Pesquisadores que estudaram as costas da Ásia, afetadas pelo tsunami de 2004, concluíram que os mangues podem salvar vidas. Em Sri Lanka, por exemplo, os moradores de uma aldeia na costa oriental se refugiaram nos densos mangues da região. Apenas duas pessoas morreram nesse local. Enquanto isso, o tsunami matava no restante da ilha mais de 35 mil das 220 mil vítimas fatais do desastre, que atingiu 12 países. O valor dos mangues ficou novamente manifesto em Myanmar, afetada pelo ciclone Nargis no último dia 3, que causou mais de cem mil mortes e afetou 2,5 milhões de pessoas.
A populosa região do delta do rio Irrawaddy ficou exposta ao ciclone por causa da drástica redução de sua cobertura de mangues nas últimas décadas. Entre 1924 e 1999, desapareceram 82,7% dos mangues, segundo um estudo da não-governamental Associação para o Desenvolvimento e a Conservação de Recursos Florestais de Myanmar. A Organização das Nações Unidas para a Agricultura e a Alimentação (FAO) destacou que a área de mangues no delta “é de pouco mais de cem mil hectares, menos da metade de seu tamanho em 1975”.
Um artigo publicado na revista Journal of Biography diz que a taxa de desmatamento de mangues na Birmânia, de 1% ao ano, é a mais alta entre os sete países afetados pelo tsunami pesquisados. “A destruição dos mangues no delta do Irrawaddy contribuiu para a devastação da zona”, disse à IPS o cientista Jeffrey McNeely, da União Mundial para a Natureza (UICN). “Não seriam suficientes para evitar todo o dano, mas, certamente teriam minimizado o impacto”, acrescentou.
Simmathiri Appanah, do escritório regional da FAO Ásia-Pacífico, disse à IPS que os mangues intactos “reduzem a pressão das ondas”. Por outro lado, “sua ausência permite que a água avance rapidamente, expondo as comunidades próximas da costa. O impacto do tsunami confirmou isto na Indonésia, Tailândia e no Sri Lanka”, acrescentou. As tentativas para aumentar a produção de alimentos, sem considerar o impacto ambiental, é uma das razões que provocou a perda dos mangues. A ditadura militar birmanesa incentivou sua destruição com a intenção de aumentar a superfície cultivada com arroz e, depois, promover a criação em cativeiro de peixes e lagostins. A empobrecida população, desesperada por comida, seguiu esse caminho.
“A criação de lagostins foi um dos fatores, mas não o principal, da perda dos mangues. A produção de arroz foi pior, bem como, nos últimos tempos, o corte de madeira para a construção e lenha para cozinhar”, disse Jim Enright, coordenador para a Ásia da organização ambiental Projeto de Ação Mangues, com sede em Washington. “Os colonizadores britânicos iniciaram o cultivo de arroz, que se expandiu com força desde meados até o fim dos anos 80. O delta perdeu 85% de seus mangues, fundamentalmente devido à produção de arroz”, acrescentou.

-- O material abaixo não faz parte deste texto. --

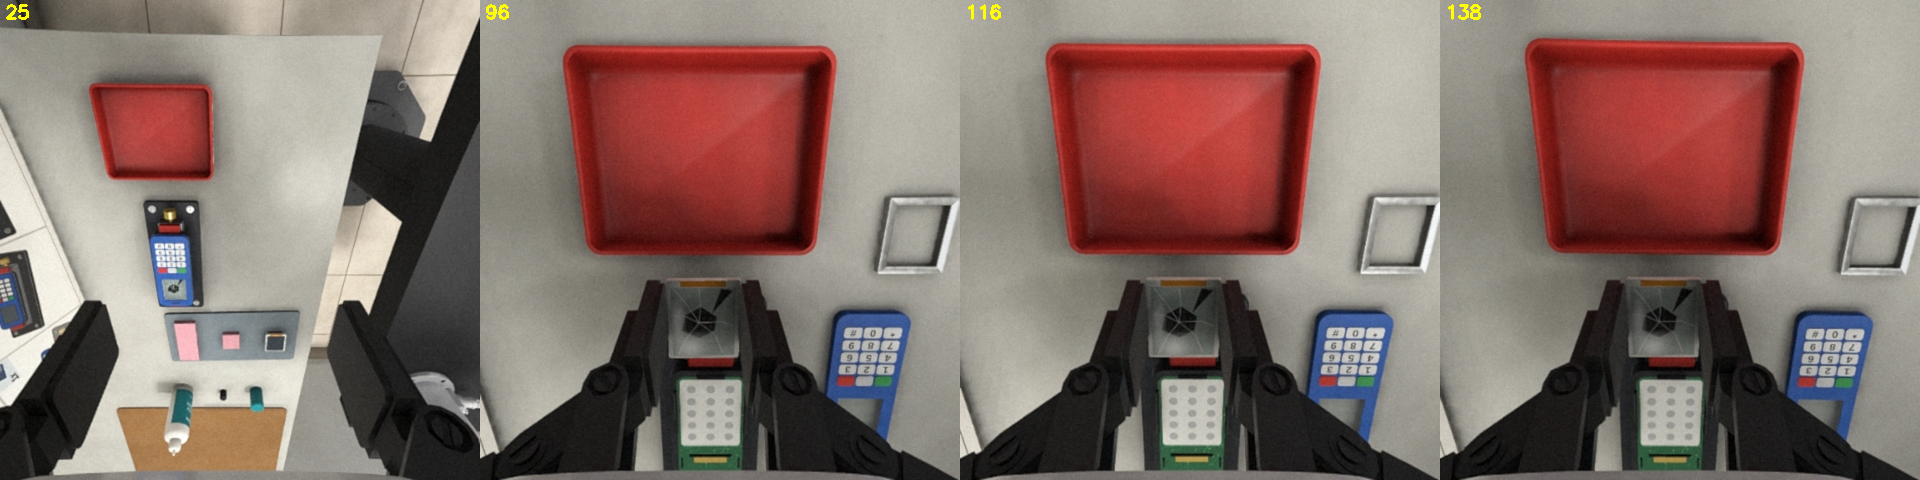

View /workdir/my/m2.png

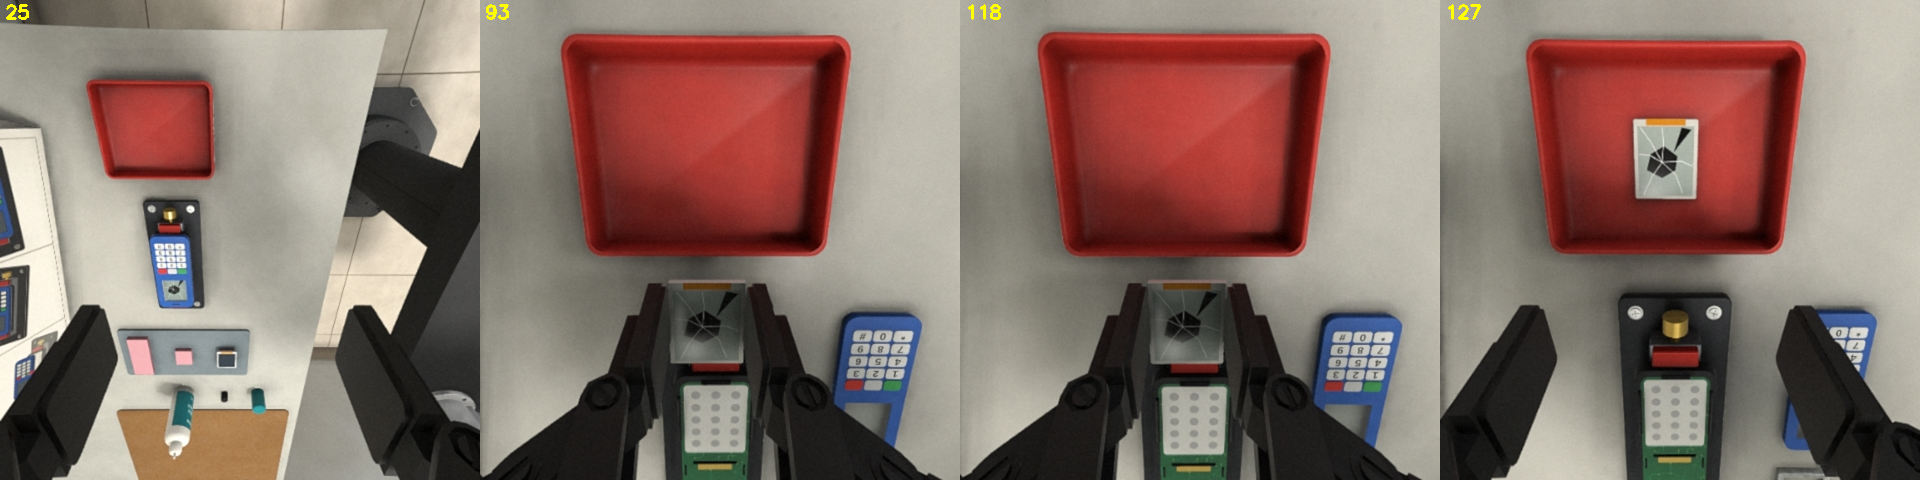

Os militares também atacaram os mangues para fortalecer sua presença no delta. “Ordenaram aos aldeões que os cortassem para construir acampamentos militares”, disse Khaing Dhu Wan, diretor-executivo da não-governamental Rede para o Desenvolvimento Econômico e Ambiental (Need). Essa demanda por madeira aumentou depois da década de 90, quando foram instalados novos acampamentos de infantaria. “Agora há na região do delta pelo menos 60”, acrescentou.
Portanto, as campanhas da Need para educar os habitantes sobre o alto custo que pagariam no caso de um ciclone pela perda dos mangues foram vistas pelos militares como uma ameaça. “A junta militar não permitiu que se trabalhasse para conseguir uma conscientização”, disse Khaing. Além disso, tanto em nível regional quanto internacional a destruição dos mangues não chamou a atenção como ocorreu com outros problemas ambientais de Myanmar, como o corte ilegal na região noroeste do país ou a construção de grandes hidrelétricas.
“Não foi dada muita atenção fora de Myanmar porque poucas pessoas viajam a essa área para ver a situação e escrever sobre ela. Não há estrangeiros trabalhando na região”, disse Enright. “Grande parte do delta do Irrawaddy é uma zona restrita e os estrangeiros devem solicitar permissão para viajar a essa zona. Inclusive depois do tsunami de 2004 se dispôs de pouquíssima informação sobre o que havia ocorrido”, acrescentou.